January 18, 2017
Flu kills. Not so much during the 2016-2017 season, which is peaking in terms of numbers in Philadelphia and Pennsylvania, yet remains relatively mild in terms of severity, according to the city’s health department.
But 99 years ago, Philadelphia was the epicenter for the one of deadliest diseases in history.
Around the world, the Spanish Influenza outbreak of 1918-1919 killed as many or more people in a few months than the Black Plague did in years.
Flu infected about half the world's population in 1918, killing 50 million people globally. Some estimates put the death toll at as many as 100 million. More than 25 percent of the U.S. population became sick. About 675,000 Americans died.
But the hardest hit place worldwide was Philadelphia.
The city had more than 47,000 reported cases. More than 30 percent of the city’s 1.6 million residents contracted flu.
In fewer than five weeks, from September until early November 1918, more than 12,000 Philadelphians died – meaning more than 25 percent of those who contracted the flu in the city died, a far greater percentage than elsewhere.
Public places – such as churches, schools, and bars – closed as officials struggled to get a handle on the outbreak.

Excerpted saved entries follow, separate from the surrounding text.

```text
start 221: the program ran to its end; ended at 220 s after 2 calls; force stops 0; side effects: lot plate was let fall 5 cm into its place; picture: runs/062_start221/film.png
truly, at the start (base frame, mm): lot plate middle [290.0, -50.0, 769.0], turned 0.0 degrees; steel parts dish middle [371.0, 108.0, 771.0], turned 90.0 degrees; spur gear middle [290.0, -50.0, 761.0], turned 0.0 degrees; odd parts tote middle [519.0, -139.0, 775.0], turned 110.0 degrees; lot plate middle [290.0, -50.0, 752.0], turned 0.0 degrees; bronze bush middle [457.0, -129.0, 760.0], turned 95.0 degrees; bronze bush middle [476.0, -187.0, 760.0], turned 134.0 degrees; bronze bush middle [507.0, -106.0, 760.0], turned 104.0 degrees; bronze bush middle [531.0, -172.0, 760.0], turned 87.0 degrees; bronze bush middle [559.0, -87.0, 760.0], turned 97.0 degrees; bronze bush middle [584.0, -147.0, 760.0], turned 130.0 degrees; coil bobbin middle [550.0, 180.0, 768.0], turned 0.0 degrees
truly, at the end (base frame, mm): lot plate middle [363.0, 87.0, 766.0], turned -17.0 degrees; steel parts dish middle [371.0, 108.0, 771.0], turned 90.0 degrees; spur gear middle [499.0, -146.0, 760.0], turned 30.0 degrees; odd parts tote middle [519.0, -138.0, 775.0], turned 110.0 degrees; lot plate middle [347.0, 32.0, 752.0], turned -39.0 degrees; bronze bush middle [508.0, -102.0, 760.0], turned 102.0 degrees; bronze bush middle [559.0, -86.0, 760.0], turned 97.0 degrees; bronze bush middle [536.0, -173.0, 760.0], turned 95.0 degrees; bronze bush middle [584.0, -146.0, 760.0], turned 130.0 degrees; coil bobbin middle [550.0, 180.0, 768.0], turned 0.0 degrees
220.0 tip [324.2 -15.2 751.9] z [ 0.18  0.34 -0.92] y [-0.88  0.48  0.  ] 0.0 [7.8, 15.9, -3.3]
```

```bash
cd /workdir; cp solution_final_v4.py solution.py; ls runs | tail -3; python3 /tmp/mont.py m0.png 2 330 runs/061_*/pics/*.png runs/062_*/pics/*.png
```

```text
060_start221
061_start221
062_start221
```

Camden, on the other hand, kept its bars open, and Philadelphians crossed the river in droves. Camden eventually closes its bars, too, worried about the spread of the disease. Some local businesses closed voluntarily, others loaned their delivery trucks to authorities to offer assistance.What made the flu so devastating, especially in Philly?
First, there was the science.What exactly caused the flu remained unknown because the study of viruses was still in its infancy; viruses were so small they could not readily be filtered, seen and examined. Scientists did not identifying the correct virus causing influenza until 1933.
Karie Youngdahl, of the Philadelphia College of Physicians’ “History of Vaccines” site, said mistaken efforts to immunize patients against bacteria at least clarified that a virus was the cause of flu. (The College of Physicians of Philadelphia is making plans for an anniversary exhibit on the outbreak.)
But that doesn’t explain: Why Philadelphia?
Stacey Peeples, the curator of Pennsylvania Hospital's Historic Collections, has answers drawn from the archives of the oldest hospital in the country.
There was the military fighting World War I, troops crammed in close living quarters, around-the-world military movements, Peeples said, and the deployment of the majority of Pennsylvania Hospital's medical personnel to a hospital in France.
Sailors, assigned overseas, brought the virulent strain of the disease from Europe in the fall of 1918, first to Boston, then to the U.S. Navy Yard in South Philly.
On Sept. 28, 1918, sailors and soldiers mixed among citizens as 200,000 people turned out for a Liberty Loan Drive parade on Broad Street.
Within days, more than 600 people in Philadelphia had contracted the disease.
The University of Pennsylvania, which now operates Pennsylvania Hospital as a part of Penn Medicine, got hit especially hard. Many of its students, living in close quarters in a military officer training program and in dorms, contracted the flu.
Meanwhile, Pennsylvania Hospital – understaffed because so many doctors and nurses were in France – treated the first wave of sick sailors. Peeples said two nurses and an ambulance driver soon died from the flu.
In the coming days, an average of 28 nurses on any given day were stricken with flu, further reducing the medical personnel available. And there simply were not enough beds available, meaning the hospital accepted only the sickest patients.
Nursing students were pressed into service at the hospital, Peeples said, and they were soon augmented by untrained volunteers from the community. But infections “snowballed.”
Burial were not taking place fast enough to keep pace with the rate at which people were dying — sometimes hundreds awaited burials.
Then at the end of October, the disease suddenly eased up in Philadelphia. Churches reopened on Oct. 27, with other public places soon following. Many believe the virus mutated, causing it to spread more slowly, become less deadly.
By February, the Spanish influenza pandemic was at an end worldwide.